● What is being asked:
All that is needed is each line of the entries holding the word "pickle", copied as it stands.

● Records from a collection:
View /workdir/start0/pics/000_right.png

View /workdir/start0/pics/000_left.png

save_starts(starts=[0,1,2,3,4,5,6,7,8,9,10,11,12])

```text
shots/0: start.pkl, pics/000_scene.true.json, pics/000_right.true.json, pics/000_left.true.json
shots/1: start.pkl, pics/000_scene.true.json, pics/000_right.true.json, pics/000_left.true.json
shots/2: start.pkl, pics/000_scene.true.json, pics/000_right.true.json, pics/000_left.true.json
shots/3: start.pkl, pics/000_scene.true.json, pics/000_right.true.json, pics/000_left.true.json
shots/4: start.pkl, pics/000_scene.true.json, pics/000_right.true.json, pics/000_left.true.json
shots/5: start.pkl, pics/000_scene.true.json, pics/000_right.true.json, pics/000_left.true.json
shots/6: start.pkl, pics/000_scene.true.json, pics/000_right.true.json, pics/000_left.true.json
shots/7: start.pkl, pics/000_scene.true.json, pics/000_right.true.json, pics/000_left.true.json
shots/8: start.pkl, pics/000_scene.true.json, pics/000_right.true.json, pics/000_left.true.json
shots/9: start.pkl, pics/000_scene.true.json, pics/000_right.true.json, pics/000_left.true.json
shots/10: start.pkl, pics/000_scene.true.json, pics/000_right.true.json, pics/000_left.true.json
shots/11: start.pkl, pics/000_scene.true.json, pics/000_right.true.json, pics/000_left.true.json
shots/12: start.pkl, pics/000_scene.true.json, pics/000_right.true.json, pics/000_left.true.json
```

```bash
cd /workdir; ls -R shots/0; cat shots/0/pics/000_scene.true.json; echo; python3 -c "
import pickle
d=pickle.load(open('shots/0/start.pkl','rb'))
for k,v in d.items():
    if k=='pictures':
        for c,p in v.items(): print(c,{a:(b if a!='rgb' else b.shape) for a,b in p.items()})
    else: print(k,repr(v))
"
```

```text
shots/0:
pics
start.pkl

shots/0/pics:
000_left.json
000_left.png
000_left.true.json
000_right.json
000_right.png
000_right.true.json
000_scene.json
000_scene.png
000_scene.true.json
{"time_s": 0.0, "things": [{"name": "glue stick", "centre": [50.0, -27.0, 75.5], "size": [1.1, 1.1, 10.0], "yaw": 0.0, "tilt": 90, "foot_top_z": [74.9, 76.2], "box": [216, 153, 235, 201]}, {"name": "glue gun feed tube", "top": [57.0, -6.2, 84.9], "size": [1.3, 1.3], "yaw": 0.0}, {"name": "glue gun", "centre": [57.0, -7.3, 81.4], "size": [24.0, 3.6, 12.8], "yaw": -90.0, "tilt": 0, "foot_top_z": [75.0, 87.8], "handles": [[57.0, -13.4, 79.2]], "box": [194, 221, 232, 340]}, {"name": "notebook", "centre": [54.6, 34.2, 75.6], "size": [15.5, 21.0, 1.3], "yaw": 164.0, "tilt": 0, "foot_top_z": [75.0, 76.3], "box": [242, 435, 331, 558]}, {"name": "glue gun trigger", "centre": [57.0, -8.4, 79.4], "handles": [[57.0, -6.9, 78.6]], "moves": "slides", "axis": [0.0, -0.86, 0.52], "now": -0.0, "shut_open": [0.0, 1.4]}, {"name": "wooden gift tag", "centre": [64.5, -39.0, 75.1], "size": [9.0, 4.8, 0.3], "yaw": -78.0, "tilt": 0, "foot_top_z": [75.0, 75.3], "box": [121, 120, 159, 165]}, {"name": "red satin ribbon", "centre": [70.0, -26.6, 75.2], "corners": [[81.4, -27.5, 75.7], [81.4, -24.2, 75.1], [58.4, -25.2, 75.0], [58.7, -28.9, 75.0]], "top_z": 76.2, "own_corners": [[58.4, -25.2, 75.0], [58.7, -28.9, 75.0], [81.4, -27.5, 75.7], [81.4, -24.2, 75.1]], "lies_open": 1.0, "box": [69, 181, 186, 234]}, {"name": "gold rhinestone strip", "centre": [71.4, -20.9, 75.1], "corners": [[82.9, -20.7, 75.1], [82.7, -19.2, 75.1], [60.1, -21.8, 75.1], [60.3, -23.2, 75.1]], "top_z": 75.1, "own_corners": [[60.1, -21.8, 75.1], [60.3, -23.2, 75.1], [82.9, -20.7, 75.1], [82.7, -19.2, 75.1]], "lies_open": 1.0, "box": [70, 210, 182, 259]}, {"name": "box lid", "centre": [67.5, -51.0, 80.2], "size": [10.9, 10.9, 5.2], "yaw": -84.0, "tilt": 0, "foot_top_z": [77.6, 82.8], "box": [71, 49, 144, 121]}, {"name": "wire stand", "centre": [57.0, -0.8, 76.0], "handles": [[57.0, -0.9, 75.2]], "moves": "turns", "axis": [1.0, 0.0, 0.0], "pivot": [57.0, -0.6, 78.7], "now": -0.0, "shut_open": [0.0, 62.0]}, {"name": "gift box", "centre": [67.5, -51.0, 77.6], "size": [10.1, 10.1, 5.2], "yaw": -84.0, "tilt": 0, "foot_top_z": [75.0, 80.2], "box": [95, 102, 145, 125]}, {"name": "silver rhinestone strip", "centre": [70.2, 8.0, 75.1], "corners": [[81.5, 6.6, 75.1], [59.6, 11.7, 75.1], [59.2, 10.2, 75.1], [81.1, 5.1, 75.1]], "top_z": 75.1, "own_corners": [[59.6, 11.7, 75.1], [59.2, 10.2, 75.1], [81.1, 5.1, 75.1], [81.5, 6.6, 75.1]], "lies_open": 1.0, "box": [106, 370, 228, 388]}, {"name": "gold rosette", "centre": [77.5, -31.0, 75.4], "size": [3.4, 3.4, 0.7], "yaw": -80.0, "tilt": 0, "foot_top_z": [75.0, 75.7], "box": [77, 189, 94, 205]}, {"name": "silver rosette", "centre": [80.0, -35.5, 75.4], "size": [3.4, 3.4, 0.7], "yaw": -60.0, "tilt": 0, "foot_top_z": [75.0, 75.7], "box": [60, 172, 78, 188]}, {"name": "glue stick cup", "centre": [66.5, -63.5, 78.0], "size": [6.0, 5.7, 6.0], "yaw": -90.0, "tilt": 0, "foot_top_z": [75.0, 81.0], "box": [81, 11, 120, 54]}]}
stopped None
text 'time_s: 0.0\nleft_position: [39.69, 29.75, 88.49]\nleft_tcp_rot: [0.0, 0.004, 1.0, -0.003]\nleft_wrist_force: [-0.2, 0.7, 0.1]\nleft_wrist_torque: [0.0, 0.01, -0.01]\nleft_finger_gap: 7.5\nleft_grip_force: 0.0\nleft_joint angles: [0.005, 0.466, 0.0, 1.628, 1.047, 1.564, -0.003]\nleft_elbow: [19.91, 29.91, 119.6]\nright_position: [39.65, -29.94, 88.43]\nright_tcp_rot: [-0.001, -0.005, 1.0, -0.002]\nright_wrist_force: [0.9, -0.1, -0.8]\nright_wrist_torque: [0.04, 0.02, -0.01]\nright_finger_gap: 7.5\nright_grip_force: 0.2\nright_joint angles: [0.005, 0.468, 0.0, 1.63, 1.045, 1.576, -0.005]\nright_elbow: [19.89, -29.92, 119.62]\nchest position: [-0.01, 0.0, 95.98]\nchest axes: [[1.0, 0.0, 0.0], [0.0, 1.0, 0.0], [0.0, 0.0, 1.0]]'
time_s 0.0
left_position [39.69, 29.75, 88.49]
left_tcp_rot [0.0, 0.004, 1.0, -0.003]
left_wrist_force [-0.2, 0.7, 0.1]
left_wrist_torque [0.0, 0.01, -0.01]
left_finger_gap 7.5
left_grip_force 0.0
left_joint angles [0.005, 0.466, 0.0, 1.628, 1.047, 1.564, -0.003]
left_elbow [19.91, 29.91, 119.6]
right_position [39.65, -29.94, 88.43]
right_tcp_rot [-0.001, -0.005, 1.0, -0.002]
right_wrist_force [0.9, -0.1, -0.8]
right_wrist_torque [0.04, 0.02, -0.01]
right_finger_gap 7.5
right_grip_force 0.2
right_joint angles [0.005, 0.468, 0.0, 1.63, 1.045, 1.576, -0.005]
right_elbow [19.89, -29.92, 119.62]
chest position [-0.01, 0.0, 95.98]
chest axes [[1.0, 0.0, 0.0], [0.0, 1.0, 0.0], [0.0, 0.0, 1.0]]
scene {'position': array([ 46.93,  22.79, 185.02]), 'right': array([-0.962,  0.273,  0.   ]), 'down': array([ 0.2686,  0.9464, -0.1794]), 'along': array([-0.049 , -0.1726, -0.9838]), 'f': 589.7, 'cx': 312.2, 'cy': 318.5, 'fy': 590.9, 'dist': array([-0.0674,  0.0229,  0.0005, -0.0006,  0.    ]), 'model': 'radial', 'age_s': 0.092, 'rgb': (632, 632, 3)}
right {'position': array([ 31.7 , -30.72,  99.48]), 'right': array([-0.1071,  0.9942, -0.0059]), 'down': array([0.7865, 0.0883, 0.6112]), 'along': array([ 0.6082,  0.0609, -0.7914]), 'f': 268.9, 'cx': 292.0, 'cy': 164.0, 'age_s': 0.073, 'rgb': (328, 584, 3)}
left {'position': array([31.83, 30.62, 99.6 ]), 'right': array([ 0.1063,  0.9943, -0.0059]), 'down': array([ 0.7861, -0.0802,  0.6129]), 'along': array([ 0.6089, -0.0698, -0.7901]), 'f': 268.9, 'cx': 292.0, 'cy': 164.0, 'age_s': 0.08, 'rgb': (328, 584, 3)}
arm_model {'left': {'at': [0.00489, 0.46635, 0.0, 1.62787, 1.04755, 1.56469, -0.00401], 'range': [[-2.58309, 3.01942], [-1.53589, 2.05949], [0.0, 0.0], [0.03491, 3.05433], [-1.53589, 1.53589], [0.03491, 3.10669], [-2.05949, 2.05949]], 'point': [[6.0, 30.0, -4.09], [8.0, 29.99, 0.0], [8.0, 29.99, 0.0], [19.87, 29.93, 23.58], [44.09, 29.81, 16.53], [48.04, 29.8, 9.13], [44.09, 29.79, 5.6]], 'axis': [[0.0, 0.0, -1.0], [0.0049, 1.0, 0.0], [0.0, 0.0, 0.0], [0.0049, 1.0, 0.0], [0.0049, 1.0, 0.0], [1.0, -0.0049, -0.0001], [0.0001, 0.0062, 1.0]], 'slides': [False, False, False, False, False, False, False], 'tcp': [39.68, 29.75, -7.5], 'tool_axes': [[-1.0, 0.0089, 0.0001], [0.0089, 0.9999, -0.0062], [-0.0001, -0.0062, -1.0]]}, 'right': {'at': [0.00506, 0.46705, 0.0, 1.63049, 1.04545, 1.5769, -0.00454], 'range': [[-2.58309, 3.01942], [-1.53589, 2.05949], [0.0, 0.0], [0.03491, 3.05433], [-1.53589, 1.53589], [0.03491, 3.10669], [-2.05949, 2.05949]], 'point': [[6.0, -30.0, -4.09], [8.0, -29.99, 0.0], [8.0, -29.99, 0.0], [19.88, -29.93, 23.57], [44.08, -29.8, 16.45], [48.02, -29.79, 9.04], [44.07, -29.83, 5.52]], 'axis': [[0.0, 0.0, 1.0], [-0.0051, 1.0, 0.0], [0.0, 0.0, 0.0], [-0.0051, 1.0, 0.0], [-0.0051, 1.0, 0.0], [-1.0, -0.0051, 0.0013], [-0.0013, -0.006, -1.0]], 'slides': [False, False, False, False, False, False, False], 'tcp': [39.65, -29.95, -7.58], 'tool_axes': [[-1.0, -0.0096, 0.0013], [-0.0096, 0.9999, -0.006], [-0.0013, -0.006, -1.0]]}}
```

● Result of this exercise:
import pickle
d=pickle.load(open('shots/0/start.pkl','rb'))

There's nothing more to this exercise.